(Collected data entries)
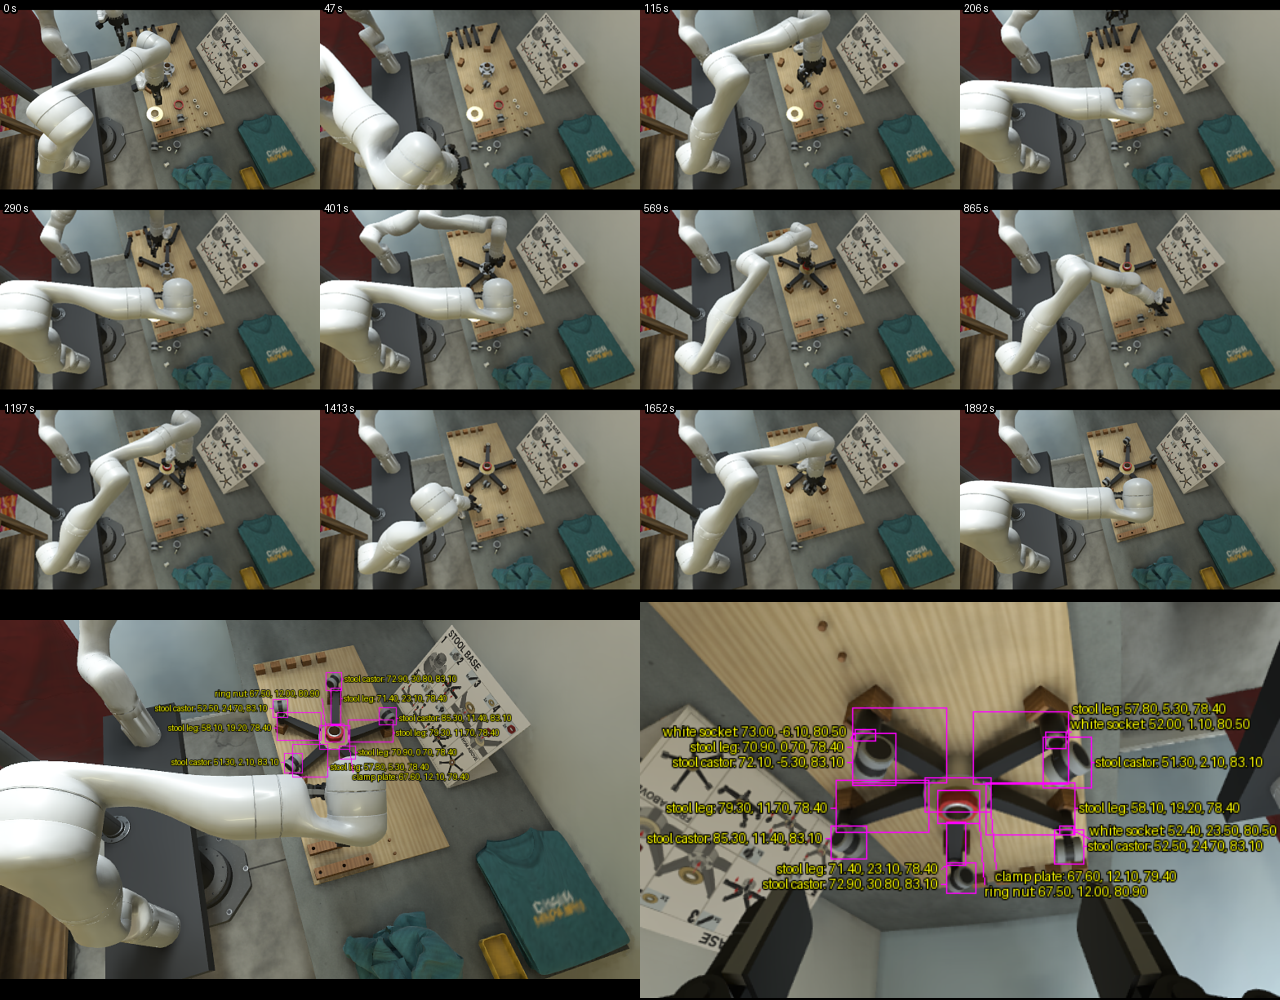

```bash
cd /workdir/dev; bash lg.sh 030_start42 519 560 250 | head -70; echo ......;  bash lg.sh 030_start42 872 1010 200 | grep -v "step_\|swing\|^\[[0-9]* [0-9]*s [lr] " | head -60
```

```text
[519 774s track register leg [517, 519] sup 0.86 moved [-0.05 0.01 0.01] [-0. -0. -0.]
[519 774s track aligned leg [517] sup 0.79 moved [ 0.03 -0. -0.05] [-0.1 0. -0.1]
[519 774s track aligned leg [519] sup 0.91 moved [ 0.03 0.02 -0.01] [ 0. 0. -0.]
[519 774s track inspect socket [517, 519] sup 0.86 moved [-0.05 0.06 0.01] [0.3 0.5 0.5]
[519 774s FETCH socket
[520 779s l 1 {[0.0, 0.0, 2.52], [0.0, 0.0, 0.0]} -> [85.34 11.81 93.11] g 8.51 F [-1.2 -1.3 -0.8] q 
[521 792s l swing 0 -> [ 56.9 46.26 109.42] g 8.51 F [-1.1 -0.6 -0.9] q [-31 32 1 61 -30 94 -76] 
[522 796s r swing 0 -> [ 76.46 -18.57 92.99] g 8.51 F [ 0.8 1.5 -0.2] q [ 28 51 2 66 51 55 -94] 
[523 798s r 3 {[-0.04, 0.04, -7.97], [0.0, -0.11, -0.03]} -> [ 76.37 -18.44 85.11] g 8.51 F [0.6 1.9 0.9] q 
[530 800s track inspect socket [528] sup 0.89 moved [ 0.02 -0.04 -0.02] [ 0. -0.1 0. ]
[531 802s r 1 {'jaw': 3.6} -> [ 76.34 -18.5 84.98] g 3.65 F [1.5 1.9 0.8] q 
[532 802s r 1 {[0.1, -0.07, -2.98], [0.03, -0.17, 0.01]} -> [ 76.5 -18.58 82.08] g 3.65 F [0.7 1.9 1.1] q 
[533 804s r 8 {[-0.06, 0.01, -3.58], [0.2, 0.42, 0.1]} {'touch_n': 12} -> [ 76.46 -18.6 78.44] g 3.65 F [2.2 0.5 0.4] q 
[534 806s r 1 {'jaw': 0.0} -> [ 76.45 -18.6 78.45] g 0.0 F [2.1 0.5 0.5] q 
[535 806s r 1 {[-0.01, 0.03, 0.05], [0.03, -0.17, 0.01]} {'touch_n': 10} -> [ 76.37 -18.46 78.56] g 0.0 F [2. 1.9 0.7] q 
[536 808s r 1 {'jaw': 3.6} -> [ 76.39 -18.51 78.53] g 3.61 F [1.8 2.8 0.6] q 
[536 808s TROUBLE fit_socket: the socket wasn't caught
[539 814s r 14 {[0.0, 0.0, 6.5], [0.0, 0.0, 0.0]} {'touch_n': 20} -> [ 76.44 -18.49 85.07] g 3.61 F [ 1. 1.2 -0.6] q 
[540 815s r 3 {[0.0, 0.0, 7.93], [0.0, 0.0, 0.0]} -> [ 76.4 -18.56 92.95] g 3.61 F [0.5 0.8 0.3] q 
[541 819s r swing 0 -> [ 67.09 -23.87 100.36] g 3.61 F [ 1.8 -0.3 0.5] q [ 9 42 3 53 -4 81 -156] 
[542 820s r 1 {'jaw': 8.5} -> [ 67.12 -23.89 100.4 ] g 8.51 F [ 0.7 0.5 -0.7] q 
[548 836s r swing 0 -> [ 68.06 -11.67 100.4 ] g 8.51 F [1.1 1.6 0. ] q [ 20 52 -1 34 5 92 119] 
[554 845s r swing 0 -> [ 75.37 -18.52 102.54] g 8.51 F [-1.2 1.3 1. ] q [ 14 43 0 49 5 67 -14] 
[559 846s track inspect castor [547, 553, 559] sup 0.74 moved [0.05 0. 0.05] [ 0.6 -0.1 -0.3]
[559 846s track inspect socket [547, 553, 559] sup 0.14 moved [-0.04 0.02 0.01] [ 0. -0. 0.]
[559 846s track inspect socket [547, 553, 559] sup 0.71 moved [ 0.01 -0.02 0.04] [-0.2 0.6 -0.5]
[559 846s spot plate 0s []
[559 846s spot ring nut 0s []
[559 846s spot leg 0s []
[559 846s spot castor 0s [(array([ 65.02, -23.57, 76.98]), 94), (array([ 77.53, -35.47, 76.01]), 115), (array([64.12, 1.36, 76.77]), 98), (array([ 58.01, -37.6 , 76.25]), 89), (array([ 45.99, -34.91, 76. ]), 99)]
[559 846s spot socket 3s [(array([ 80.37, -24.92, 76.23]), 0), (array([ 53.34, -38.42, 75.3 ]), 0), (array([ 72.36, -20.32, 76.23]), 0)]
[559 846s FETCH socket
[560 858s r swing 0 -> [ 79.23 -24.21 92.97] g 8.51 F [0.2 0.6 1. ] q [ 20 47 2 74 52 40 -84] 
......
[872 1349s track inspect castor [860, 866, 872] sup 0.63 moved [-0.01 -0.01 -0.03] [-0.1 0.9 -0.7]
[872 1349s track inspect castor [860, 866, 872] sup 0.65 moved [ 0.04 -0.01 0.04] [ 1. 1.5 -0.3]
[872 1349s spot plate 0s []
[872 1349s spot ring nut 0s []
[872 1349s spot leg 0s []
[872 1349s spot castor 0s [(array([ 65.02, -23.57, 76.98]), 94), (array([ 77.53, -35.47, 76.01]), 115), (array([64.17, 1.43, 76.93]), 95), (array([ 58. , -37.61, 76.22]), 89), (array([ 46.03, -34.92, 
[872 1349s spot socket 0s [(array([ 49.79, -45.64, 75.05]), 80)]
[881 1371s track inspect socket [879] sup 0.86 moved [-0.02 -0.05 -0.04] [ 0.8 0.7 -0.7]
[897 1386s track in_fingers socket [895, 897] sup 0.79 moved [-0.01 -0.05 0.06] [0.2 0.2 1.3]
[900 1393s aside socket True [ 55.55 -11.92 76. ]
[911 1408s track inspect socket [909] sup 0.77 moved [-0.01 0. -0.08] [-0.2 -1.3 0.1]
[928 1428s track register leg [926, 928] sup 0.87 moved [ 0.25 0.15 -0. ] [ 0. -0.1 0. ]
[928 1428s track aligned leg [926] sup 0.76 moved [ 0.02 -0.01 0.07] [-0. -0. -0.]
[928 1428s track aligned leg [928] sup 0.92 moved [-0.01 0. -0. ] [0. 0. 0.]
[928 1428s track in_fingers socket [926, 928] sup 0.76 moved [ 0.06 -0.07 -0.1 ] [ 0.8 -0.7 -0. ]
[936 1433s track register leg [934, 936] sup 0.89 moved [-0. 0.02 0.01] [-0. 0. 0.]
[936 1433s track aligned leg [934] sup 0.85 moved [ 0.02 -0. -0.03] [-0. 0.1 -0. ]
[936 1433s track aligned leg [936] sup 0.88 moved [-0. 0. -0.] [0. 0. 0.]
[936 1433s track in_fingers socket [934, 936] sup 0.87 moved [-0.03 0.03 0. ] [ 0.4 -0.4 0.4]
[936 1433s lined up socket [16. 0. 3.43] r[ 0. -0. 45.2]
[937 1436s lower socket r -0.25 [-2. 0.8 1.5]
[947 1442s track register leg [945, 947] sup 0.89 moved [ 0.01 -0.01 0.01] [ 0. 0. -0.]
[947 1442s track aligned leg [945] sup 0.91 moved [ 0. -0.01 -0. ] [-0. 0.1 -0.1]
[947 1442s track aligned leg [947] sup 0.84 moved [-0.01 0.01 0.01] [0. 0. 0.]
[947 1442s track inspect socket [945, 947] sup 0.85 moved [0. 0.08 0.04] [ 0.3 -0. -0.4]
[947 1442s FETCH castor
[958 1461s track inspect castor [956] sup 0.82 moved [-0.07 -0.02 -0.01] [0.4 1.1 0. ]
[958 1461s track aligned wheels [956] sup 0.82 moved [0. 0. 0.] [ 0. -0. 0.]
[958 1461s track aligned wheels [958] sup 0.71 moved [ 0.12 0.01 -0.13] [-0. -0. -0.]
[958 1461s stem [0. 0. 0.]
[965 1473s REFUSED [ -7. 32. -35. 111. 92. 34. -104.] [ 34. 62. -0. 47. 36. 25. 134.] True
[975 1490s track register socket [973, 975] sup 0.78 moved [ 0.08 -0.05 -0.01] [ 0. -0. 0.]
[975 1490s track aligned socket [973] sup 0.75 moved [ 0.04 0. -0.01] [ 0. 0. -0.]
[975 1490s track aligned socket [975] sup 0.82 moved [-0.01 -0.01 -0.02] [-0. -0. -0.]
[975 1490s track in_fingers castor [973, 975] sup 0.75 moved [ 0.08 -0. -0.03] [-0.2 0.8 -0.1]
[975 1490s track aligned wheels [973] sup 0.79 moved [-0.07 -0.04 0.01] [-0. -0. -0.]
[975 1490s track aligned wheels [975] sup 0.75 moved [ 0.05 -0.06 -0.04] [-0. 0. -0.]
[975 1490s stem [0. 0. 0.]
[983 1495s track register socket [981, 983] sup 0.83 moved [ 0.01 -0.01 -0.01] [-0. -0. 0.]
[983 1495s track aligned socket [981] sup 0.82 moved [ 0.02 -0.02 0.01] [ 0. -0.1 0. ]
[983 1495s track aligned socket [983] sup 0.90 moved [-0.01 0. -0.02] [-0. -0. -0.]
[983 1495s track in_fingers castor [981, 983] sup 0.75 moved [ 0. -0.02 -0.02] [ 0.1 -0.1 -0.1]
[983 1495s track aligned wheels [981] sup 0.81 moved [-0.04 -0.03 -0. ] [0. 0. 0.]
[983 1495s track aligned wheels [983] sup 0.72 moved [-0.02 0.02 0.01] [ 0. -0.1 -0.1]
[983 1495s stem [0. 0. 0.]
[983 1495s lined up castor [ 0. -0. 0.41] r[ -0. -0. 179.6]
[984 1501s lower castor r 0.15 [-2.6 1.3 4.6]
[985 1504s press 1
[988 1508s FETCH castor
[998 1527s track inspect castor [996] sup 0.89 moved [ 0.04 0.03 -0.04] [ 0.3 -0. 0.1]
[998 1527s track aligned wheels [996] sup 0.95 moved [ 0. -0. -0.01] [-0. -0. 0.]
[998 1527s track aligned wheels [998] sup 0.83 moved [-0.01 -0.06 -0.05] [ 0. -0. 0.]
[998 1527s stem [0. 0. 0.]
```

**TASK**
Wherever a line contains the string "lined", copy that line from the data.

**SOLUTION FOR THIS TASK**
[936 1433s lined up socket [16. 0. 3.43] r[ 0. -0. 45.2]
[983 1495s lined up castor [ 0. -0. 0.41] r[ -0. -0. 179.6]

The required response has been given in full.